Zac Brown on Jason Isbell: “He’s Badass. I Want His Fan Base to Grow.”

zac-brown

Rewind back to January when Americana fans were left agog after tuning into the college football championship game pitting Oregon against Ohio State, and hearing a fairly-obscure but heart-wrenching Jason Isbell song called “Dress Blues” emanating from a live performance of the Zac Brown Band. The clashing of two music worlds—the top of mainstream country, and the humble but dedicated following of Americana—made for a unique musical moment and a mixing of fan bases.

Zac Brown went on to cover Isbell’s “Dress Blues” on his recent release Jekyll + Hyde. Though it was fairly common back on the 70’s through the 90’s to have bigger artists cover songs from alt-country voices such as Townes Van Zandt, Guy Clark, and Lucinda Williams, the “Dress Blues” cover is one of the first examples of the newer generation of Americana artists garnering wider exposure through the vehicle of bigger stars.
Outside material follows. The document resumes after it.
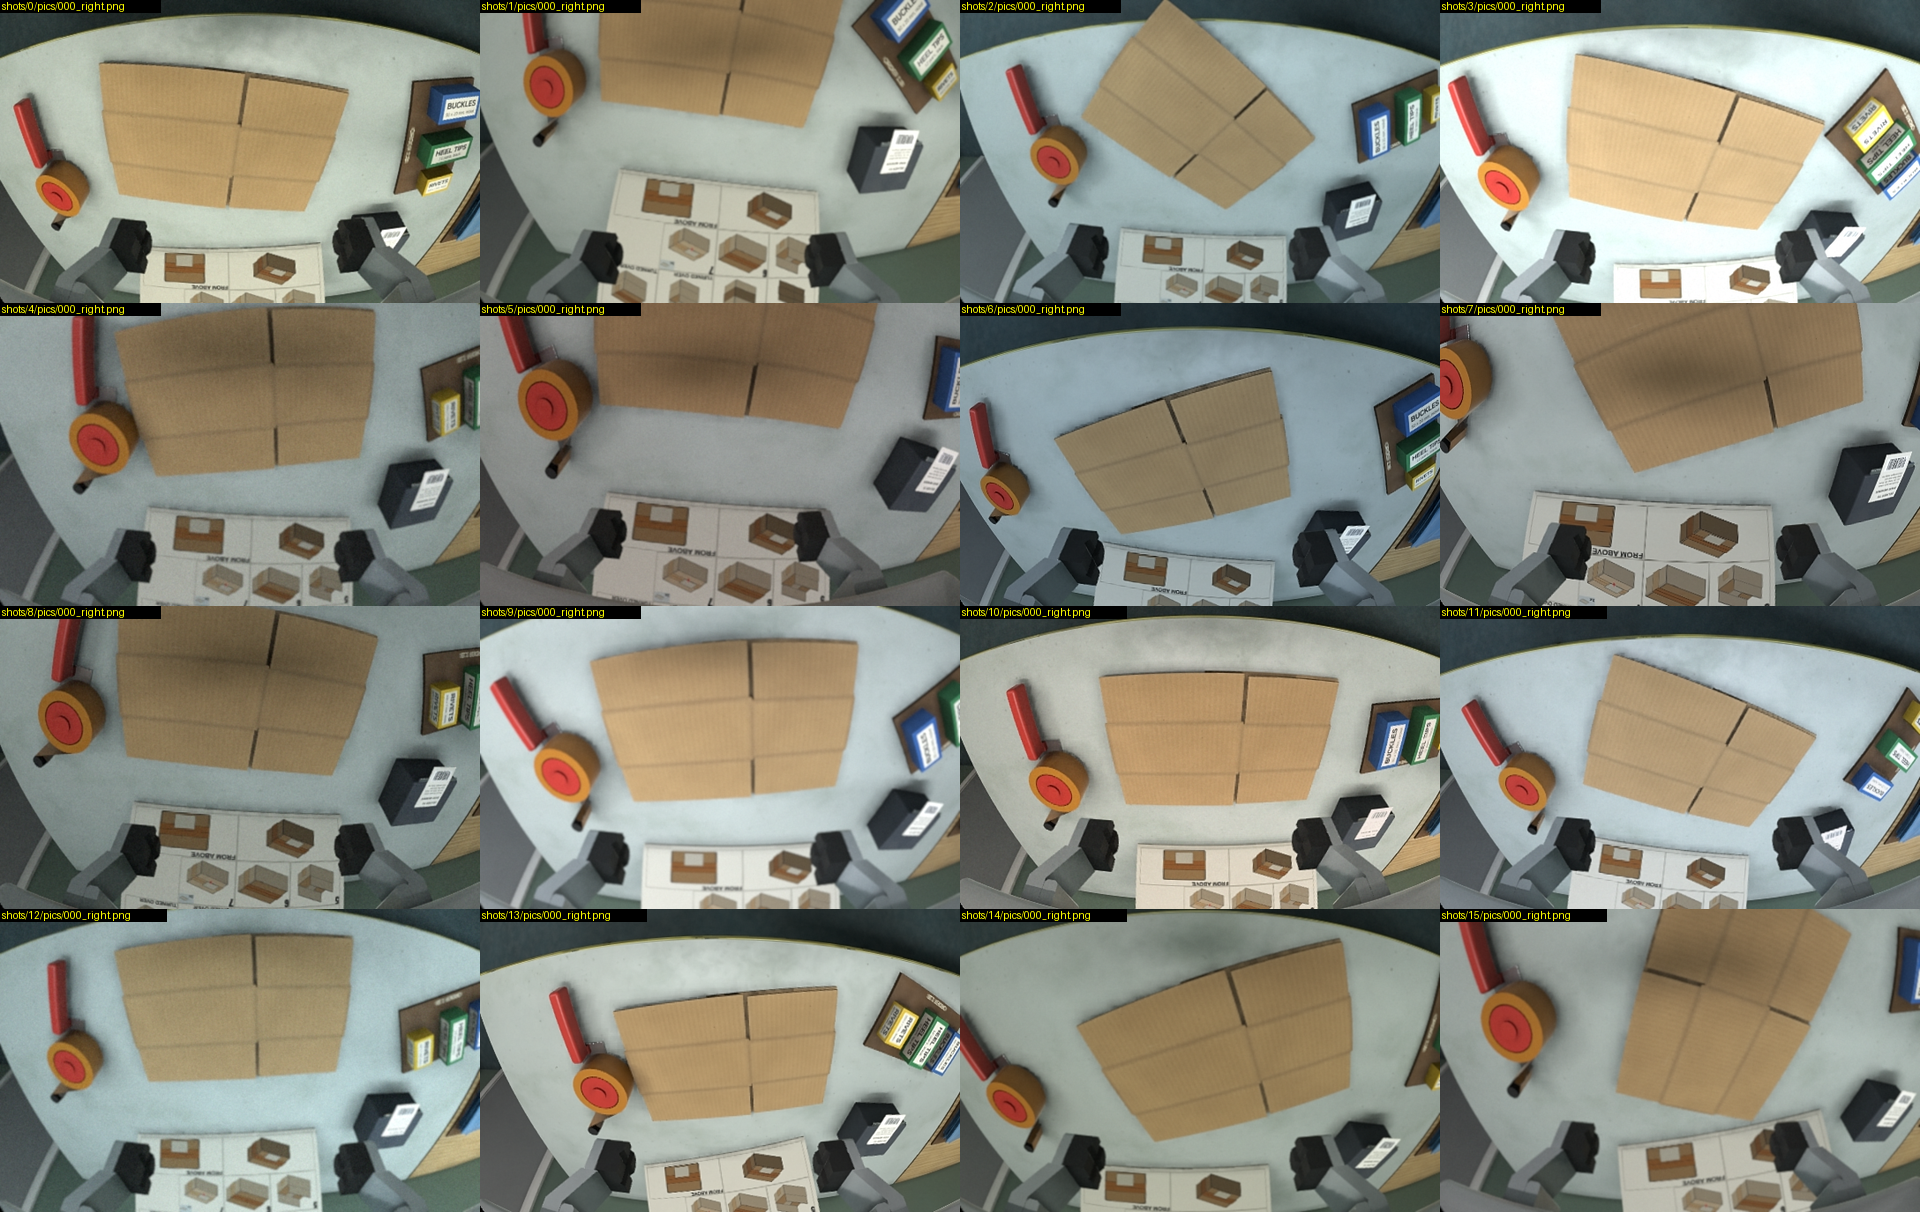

“Jason Isbell wrote ‘Dress Blues’ as he writes a lot of songs. That dude might write the saddest songs in the world,” Zac Brown says in a new interview about the song. “So eloquently written, and accessible where everybody can still listen and understand it, but vivid. And it happened to a friend of his, and he wrote it about him. And I hear that song, and I wanted more people to hear that song. I wanted the soldiers and their families … if anything I think that song’s going to help people grieve. Because however you’ve socked it away, if you really listen to that, I mean he did an exceptional job.” 

Jason Isbell
Jason Isbell

“Dress Blues” was initially released on Isbell’s first solo album after leaving the Drive By Truckers called Sirens in the Ditch from 2007. “Dress Blues” is a reference to the formal dress of Marines that many are buried in after returning to home from war. It was written about Cpl. Matthew D. Conley. Zac Brown changed the arrangement of the song by adding “Taps” in the middle.

“Putting the arrangement of “Taps” in the middle of it was really important to me,” says Zac Brown. “I lost a good buddy of mine. We called him Old John, and he was like a surrogate grandad to me. He was a knife maker. He taught me how to make the first knife I ever made. He lived next door to my buddy Scott and I. We lived in a singlewide trailer, and it was his grandad’s, and he lived next door to us when I was in college. He was a great man. A great man to me. When he passed away, I went to his funeral, and I’d held it together. I was sad for everybody because they had lost their grandfather and father. I held it together until they started playing “Taps.” And I couldn’t believe how much that just like ‘poof’, brought it out. That to me was powerful. So I was like, ‘Man, we’ve got to try to use that.’ We’ve got to combine what Isbell did with ‘Dress Blues’ and how much he killed it lyrically and melodically, and then we’ve got to add the emotion of ‘Taps’ altogether in one thing, and try to just really dig down and do it.”

And Zac Brown was conscious about what he was doing by putting a Jason Isbell cover on his new record. It wasn’t just about selecting a good song to record.

“Proud to be singing one of Jason’s songs. He’s badass. So every record we cover one song. And this was the cover off of this record, was one that I felt like was kind of obscure to the world, known well by his fans, but I want his fan base to grow. And any of ours that don’t belong to his, they’re going to be fans of his too. I feel like I was paying some love forward to Jason, and a tip of the hat to the soldiers because I haven’t written a song that that’s meaningful yet.”

Jason Isbell has his own new record coming out, Something More Than Free through Thirty Tigers on July 17th. It’s his followup to 2013’s Southeastern, which won Americana Album of the Year in 2014.